What is bagging?
Bagging is an abbreviation of the term "bootstrap aggregating" and represents a procedure for variance reduction when using different classification and regression trees in the context of the machine learning dar.
Besides this increase in the accuracy of Classification- and Regression problemsbagging is also used to solve the well-known problem of the Overfitting to solve. The results of the algorithm are particularly good when the individual learners of the classification and regression trees are unstable and have a high variance.
According to the word components, this method involves bootstrap aggregating in two process steps. Bootstrapping basically describes a procedure in statistics in which random samples are repeatedly drawn from a defined data set in order to identify an unknown distribution function of the data set. Thus, this bootstrapping procedure can be classified as resampling, since sub-samples are repeatedly drawn on the basis of a sample (data set). These individual samples are then trained with the prediction model or weak classifiers and then aggregated to a predicted value.
This is where the name bootstrap aggregating comes from, as data is initially drawn through repeated sampling (using the bootstrapping procedure) and then the prediction models are unified (aggregated). Thus, it is possible that this methodology leads to an information fusion and thus increases the classification or regression performance.
How does the ensemble method work?
An ensemble method or ensemble learning is basically when several (weak) learners or classifiers are connected together and run through, thus creating a so-called ensemble. In this respect, ensemble methods are also referred to as a meta-approach to machine learning, since several models are combined to form a prediction value.
As described at the beginning When bagging (bootstrap aggregating), multiple samples of a data set are taken and the same algorithm is then trained and tested in parallel with the sample data.. This usually involves drawing random samples of the data set, but it would also be possible to distribute the entire data set and generate the distribution of the data from this. When the data is selected by random sampling, it corresponds to the "draw with reclamation" model. This means that certain data points can be included in the model several times (via multiple random selection), while others cannot be included at all.

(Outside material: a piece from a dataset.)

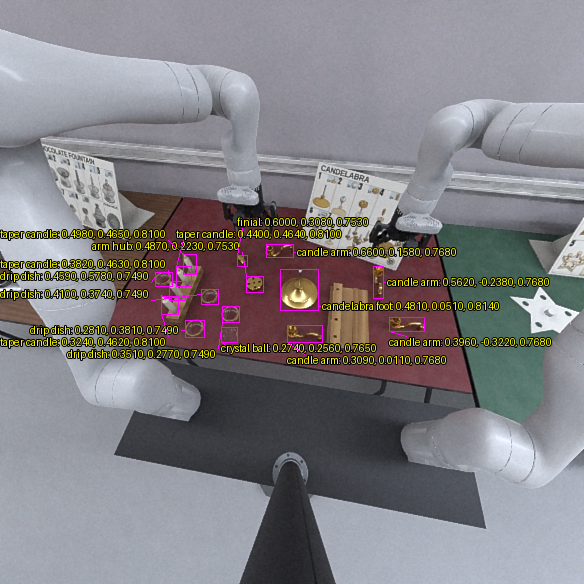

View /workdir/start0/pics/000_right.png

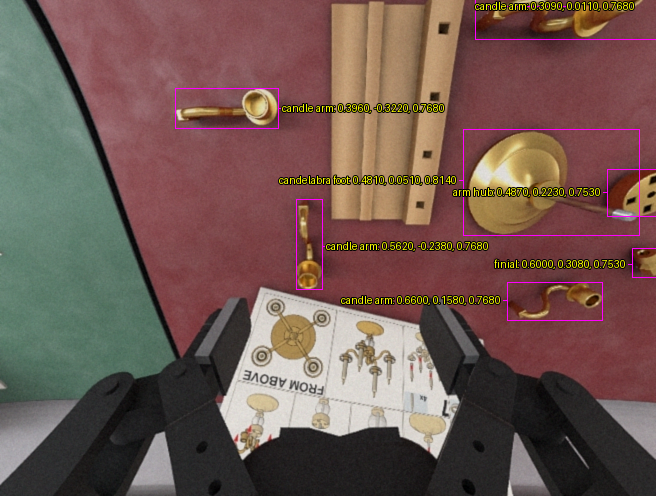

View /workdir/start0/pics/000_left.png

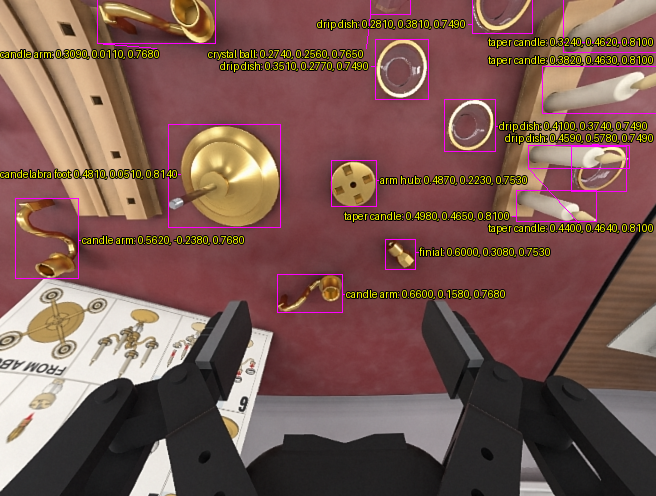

After generating the sample, the learning algorithm is applied to each ensemble member. This is done in parallel with each other. Finally, the individual predictive models are aggregated, resulting in a final ensemble classifier. The individual models or algorithms can either flow into the classifier with equal weights or have different weights.
What is the difference between bagging and boosting?
In addition to bagging, the so-called Boosting an ensemble method in machine learning dar.
Thereby In contrast to bagging, the (weak) classifiers are not run through in parallel, but sequentially.. In both methods presented, a basic sample is drawn at the beginning. Due to the iterative and sequential approach of the ensemble method, it is possible that the findings from the previous steps are applied to subsequent steps. This is achieved by weighting incorrectly classified iterations differently from correctly classified iterations.
The aim of boosting is to create a strong classifier from a large number of weak classifiers. While weights can also be used in principle in bagging, they differ in boosting in that their size depends on the previous sequential progress, whereas the weights in bagging are already defined in advance, as the process runs in parallel.
Another difference between the two methods is the objective. The aim of bagging is to reduce the variance of the individual classifiers by combining them, while boosting aims to reduce the systematic error or bias of the distribution. In this sense, bagging can help solve the overfitting problem, whereas boosting does not.
Both methods can be combined with Python implement, whereby the scikit-learn library provides an implementation for ensemble methods and can thus be implemented relatively easily.